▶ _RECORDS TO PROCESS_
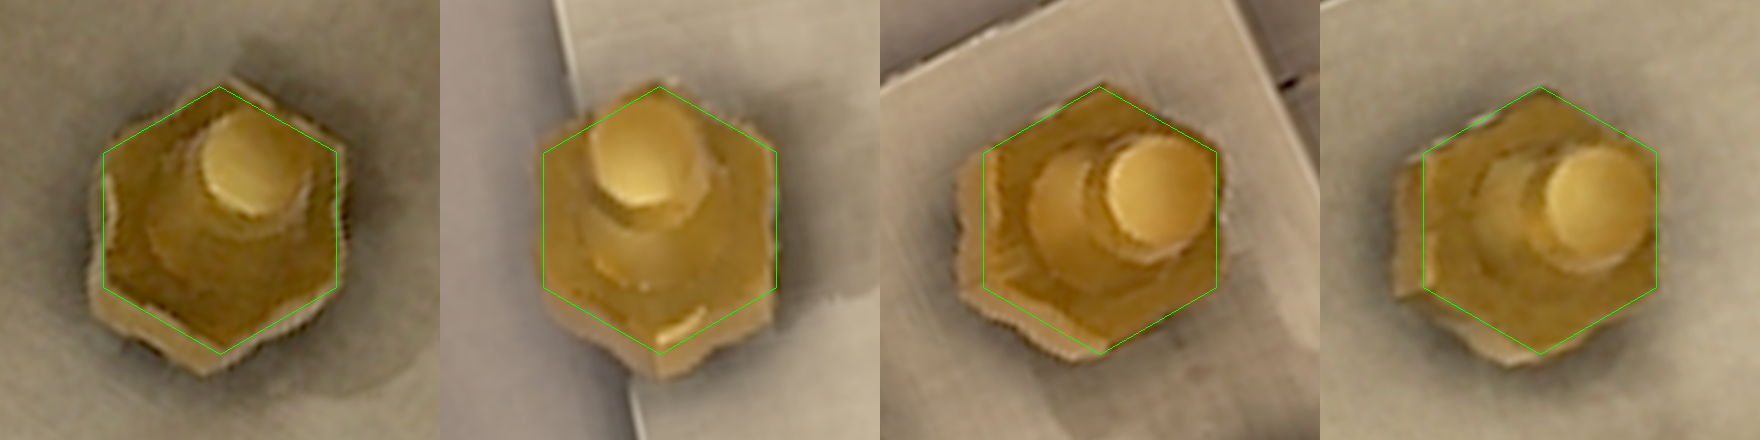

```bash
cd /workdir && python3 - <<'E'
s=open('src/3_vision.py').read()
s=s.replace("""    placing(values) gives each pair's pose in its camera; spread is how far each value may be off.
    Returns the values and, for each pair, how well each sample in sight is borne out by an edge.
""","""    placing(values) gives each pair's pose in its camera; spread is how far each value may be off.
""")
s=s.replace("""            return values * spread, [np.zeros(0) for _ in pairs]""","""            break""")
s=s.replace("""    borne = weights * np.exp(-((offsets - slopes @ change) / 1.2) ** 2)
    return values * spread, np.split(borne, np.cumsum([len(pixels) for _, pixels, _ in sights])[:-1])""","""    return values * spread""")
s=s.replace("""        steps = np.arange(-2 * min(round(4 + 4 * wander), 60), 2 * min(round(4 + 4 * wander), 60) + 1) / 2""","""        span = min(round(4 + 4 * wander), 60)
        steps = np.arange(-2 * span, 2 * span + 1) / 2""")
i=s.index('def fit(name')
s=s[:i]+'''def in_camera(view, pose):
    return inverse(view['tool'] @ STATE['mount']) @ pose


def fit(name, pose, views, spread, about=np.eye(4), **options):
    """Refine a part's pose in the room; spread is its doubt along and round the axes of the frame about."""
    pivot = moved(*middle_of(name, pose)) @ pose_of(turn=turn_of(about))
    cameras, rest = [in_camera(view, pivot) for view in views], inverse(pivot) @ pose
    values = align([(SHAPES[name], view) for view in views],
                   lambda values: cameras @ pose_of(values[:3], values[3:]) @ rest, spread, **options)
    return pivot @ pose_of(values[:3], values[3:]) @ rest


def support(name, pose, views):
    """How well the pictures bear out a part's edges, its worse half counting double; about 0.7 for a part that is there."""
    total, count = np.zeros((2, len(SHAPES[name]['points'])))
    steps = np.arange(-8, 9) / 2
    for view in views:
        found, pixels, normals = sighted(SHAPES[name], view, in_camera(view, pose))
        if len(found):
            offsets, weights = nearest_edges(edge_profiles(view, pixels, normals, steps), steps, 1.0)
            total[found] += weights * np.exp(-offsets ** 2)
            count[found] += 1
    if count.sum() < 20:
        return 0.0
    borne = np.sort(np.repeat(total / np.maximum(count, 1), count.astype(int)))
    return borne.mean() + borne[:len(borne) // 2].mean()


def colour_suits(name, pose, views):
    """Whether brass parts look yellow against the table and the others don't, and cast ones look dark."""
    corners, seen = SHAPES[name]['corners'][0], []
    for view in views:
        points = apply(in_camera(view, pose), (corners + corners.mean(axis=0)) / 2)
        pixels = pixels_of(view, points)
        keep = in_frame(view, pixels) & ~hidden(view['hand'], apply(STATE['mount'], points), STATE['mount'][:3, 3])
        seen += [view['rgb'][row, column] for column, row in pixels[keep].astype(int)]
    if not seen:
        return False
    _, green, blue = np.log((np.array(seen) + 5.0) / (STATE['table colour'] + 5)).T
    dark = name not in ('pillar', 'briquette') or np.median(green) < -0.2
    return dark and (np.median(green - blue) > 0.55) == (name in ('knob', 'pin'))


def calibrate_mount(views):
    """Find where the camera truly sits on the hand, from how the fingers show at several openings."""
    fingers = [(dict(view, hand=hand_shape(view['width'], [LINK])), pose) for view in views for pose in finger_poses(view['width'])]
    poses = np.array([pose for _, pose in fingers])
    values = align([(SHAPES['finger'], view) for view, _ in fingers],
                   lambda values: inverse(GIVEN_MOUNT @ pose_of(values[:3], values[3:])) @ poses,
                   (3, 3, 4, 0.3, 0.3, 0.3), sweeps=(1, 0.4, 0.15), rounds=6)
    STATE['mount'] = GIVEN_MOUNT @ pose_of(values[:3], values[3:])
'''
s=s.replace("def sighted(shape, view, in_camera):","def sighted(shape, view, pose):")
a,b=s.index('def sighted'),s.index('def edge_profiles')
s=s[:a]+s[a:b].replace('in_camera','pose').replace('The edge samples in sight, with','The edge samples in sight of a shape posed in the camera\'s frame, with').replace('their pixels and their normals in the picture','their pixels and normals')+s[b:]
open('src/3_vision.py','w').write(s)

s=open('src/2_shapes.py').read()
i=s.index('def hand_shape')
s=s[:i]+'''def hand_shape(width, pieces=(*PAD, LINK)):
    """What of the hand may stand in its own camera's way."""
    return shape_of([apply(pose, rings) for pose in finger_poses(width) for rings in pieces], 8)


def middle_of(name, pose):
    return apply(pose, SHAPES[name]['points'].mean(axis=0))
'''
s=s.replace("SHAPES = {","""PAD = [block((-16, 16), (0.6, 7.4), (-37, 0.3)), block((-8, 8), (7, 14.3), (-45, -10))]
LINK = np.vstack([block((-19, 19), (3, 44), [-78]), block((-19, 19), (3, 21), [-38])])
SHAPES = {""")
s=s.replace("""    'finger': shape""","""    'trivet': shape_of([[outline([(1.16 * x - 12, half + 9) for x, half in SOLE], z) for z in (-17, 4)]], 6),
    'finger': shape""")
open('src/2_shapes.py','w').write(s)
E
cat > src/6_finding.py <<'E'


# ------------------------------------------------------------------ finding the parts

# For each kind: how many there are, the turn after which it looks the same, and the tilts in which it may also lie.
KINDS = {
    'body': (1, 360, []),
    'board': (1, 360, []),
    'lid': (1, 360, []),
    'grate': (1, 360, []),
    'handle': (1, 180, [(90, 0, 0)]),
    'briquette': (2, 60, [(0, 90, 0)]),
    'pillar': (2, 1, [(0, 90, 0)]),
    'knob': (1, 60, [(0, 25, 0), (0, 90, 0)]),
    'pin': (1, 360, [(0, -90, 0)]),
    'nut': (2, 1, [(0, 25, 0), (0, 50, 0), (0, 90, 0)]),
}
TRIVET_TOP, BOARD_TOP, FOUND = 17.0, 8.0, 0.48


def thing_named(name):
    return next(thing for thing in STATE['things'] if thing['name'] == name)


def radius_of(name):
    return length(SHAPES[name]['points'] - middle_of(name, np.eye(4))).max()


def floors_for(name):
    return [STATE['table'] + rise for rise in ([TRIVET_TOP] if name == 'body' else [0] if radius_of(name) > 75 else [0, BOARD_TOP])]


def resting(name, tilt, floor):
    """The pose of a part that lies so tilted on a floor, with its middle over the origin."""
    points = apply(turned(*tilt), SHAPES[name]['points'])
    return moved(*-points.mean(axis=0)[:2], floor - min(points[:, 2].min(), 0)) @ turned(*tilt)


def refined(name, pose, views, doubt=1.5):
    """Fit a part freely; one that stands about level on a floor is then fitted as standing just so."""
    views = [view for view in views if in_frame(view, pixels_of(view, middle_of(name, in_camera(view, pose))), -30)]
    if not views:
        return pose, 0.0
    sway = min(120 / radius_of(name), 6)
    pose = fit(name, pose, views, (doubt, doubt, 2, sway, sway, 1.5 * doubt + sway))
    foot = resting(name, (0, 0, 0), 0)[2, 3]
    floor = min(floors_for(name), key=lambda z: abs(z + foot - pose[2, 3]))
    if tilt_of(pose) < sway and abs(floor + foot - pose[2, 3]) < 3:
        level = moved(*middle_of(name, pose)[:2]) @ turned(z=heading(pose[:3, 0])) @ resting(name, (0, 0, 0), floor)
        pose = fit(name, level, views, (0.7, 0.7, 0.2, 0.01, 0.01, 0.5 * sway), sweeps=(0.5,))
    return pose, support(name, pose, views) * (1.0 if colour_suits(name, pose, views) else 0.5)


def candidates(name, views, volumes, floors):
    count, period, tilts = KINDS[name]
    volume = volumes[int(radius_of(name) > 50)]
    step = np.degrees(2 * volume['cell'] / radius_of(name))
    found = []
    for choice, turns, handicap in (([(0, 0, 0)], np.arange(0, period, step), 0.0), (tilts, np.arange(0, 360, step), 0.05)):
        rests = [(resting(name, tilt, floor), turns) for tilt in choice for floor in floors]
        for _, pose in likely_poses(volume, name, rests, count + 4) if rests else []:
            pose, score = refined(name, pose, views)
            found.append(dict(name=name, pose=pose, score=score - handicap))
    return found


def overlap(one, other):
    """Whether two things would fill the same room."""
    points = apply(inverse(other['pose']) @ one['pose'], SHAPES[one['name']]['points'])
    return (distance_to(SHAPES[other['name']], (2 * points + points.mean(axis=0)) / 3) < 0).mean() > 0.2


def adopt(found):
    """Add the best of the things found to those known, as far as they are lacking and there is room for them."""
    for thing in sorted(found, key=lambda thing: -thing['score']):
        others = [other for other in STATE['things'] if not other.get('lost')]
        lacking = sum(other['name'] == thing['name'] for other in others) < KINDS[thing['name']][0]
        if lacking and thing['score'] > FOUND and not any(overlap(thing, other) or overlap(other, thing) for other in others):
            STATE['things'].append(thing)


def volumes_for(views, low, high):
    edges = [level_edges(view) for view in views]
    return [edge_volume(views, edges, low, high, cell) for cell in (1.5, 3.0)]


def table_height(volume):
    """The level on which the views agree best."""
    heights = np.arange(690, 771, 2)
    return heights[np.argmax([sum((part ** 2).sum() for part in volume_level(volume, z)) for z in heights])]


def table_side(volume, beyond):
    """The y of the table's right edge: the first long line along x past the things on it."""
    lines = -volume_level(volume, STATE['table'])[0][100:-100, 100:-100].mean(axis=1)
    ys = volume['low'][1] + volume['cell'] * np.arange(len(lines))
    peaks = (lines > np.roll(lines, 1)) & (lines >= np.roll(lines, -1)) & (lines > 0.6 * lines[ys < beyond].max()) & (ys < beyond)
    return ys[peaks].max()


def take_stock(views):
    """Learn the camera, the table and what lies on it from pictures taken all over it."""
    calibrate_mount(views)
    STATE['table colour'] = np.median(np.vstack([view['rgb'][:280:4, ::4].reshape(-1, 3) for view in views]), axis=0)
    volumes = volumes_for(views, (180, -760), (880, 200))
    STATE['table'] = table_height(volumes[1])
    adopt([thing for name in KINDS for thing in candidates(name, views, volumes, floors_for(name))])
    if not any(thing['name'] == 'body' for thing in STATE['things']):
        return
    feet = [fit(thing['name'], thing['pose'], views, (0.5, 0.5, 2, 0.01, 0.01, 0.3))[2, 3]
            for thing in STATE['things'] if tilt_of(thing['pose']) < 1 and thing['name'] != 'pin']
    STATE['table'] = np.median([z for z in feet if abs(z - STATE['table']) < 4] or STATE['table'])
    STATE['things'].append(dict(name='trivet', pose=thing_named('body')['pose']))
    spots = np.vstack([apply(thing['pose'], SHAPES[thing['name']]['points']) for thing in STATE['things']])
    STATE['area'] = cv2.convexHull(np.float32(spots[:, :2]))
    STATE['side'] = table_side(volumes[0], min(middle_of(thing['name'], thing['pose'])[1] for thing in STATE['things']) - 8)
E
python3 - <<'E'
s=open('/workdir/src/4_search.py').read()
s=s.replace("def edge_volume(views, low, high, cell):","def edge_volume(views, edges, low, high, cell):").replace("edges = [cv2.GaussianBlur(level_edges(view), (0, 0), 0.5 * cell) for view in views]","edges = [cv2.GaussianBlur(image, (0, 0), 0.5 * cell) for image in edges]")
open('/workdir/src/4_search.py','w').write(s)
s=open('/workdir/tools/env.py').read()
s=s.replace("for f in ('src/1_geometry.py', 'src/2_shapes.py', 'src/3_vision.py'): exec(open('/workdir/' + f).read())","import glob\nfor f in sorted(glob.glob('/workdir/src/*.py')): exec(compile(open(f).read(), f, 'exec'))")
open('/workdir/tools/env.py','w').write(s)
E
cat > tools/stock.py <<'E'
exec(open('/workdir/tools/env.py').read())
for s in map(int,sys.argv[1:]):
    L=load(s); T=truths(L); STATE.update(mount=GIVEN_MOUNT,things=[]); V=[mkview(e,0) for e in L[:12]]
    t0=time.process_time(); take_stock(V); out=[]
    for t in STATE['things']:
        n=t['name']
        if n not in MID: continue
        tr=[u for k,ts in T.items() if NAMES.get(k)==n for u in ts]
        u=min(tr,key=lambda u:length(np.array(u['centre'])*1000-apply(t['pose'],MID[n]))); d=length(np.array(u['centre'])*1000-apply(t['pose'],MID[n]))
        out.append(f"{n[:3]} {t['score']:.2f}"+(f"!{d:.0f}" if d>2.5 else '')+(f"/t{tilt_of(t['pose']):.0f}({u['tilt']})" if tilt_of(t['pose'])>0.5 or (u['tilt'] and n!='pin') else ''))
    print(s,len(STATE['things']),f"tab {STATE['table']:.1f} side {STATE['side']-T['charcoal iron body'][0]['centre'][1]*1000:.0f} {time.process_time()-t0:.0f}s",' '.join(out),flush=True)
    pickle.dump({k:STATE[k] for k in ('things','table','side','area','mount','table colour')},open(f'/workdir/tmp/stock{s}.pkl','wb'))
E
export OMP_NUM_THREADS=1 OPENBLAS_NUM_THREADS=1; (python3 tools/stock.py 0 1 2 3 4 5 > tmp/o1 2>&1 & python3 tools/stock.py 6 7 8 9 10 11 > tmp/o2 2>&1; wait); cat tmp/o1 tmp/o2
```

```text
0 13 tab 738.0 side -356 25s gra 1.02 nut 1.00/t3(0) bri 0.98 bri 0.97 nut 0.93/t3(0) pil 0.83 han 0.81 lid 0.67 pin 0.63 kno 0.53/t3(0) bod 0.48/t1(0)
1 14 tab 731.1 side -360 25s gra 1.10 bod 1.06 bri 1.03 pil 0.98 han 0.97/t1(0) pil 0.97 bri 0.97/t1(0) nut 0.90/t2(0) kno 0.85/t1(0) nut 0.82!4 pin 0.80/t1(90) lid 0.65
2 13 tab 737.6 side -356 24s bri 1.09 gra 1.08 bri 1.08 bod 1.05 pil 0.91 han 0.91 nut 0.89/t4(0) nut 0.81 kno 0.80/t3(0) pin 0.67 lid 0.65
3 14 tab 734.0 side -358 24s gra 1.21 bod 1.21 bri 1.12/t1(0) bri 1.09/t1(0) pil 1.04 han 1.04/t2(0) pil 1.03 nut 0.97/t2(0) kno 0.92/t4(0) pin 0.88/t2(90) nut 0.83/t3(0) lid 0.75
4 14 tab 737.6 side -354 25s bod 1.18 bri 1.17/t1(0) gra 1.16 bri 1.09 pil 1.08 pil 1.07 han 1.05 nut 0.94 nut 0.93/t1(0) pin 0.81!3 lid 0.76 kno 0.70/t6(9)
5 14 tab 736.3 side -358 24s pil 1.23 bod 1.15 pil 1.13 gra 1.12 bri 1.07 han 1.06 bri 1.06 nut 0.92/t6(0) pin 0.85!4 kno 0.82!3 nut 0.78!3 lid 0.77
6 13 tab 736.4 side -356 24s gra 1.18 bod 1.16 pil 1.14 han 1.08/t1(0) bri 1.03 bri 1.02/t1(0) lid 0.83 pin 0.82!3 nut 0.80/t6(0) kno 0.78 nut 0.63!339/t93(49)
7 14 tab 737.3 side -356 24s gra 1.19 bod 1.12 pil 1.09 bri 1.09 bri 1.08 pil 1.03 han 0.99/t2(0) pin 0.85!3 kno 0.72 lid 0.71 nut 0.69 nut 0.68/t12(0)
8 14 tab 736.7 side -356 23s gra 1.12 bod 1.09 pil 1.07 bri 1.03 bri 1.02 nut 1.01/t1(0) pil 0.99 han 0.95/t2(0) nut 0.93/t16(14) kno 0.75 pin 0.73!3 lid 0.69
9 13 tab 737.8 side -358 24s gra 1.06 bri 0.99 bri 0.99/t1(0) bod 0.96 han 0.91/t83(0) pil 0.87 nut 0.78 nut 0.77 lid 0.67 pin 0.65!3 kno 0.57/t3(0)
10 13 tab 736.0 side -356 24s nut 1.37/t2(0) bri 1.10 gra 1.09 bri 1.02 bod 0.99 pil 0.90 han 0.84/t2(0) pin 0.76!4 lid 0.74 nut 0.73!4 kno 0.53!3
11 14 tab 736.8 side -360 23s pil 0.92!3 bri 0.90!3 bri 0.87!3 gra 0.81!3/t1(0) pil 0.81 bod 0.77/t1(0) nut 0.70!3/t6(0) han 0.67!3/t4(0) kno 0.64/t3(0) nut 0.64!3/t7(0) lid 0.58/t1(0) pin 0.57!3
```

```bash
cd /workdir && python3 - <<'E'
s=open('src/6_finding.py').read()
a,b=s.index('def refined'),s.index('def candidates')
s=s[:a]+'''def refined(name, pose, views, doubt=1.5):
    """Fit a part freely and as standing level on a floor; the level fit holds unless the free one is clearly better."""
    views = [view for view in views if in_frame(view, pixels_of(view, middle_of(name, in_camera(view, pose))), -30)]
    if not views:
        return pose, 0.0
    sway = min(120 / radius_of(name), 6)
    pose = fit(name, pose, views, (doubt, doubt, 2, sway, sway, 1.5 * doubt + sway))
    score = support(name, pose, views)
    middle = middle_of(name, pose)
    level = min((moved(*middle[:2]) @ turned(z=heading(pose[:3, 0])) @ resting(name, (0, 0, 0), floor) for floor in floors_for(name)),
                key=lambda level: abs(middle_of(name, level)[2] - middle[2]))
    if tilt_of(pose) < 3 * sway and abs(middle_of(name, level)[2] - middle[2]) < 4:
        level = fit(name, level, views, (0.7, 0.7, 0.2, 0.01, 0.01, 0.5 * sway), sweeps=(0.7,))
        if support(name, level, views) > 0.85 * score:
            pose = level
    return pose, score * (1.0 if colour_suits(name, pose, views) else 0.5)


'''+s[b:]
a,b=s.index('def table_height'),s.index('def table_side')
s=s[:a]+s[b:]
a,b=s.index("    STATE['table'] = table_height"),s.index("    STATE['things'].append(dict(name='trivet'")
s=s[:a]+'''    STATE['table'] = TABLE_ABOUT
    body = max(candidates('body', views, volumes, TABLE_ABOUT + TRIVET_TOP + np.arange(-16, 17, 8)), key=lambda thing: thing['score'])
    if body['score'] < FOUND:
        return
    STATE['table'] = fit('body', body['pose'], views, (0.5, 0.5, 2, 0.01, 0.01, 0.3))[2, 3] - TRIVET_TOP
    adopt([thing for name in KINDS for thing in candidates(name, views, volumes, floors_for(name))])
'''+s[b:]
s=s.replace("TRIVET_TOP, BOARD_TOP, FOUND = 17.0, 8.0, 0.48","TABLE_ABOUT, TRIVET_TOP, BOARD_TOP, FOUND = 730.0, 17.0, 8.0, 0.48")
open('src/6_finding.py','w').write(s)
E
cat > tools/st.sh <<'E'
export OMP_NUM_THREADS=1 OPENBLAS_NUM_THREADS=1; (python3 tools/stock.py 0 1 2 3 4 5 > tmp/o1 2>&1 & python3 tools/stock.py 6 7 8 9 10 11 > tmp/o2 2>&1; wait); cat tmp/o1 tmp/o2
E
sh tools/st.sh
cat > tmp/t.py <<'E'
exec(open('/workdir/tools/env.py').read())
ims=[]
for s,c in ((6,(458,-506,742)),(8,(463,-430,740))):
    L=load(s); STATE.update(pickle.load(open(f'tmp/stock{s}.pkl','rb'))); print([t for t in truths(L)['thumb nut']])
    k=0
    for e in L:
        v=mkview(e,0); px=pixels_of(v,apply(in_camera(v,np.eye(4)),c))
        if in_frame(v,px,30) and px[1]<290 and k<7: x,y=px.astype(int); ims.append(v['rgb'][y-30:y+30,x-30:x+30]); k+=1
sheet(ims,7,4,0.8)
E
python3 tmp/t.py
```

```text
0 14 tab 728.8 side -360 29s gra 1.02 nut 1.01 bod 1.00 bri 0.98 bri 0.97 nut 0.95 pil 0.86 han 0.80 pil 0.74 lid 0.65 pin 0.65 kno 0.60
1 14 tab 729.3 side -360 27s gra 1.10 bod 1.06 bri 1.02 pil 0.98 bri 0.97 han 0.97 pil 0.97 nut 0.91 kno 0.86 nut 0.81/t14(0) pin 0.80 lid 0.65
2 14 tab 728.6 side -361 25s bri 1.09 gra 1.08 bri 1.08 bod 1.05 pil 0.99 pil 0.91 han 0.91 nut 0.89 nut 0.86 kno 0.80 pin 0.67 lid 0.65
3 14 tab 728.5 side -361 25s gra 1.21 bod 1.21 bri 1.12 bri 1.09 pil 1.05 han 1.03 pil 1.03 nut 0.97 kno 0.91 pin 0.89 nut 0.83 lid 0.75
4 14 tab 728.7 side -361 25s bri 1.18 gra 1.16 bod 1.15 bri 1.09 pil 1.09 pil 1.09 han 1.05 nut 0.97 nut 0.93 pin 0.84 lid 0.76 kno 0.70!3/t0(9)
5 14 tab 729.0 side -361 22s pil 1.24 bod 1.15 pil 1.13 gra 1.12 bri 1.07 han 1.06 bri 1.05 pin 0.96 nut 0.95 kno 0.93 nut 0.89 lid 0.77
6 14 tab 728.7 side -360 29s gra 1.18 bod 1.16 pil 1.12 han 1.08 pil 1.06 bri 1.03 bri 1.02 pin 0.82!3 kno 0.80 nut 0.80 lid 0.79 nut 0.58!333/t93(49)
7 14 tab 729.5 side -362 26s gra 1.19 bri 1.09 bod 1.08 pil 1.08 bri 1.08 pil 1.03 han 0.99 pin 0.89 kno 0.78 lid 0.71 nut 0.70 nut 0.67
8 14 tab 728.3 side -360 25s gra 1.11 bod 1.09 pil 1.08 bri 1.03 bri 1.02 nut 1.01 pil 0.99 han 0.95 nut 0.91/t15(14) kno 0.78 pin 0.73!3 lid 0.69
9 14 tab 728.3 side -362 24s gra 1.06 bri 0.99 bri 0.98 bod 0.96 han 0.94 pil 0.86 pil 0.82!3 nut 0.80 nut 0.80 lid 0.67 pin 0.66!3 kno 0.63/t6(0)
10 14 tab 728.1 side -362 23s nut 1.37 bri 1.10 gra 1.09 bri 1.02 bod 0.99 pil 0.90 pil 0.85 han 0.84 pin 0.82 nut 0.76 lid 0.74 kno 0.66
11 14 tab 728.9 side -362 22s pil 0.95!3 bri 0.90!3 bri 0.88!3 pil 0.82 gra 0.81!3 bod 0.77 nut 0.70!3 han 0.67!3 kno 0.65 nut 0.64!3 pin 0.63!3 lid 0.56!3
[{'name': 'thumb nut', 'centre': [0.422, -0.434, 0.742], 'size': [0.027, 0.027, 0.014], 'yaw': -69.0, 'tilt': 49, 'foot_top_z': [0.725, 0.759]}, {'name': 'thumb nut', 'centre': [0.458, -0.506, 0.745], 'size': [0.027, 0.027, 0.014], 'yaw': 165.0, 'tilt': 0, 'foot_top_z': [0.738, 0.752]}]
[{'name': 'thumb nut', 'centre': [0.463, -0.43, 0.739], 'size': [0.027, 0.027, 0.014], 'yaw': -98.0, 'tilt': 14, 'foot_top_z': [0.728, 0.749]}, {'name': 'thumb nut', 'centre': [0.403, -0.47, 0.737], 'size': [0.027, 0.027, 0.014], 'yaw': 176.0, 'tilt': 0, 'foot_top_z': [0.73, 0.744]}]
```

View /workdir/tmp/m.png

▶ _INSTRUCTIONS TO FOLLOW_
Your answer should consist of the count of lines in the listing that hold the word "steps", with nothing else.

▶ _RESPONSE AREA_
4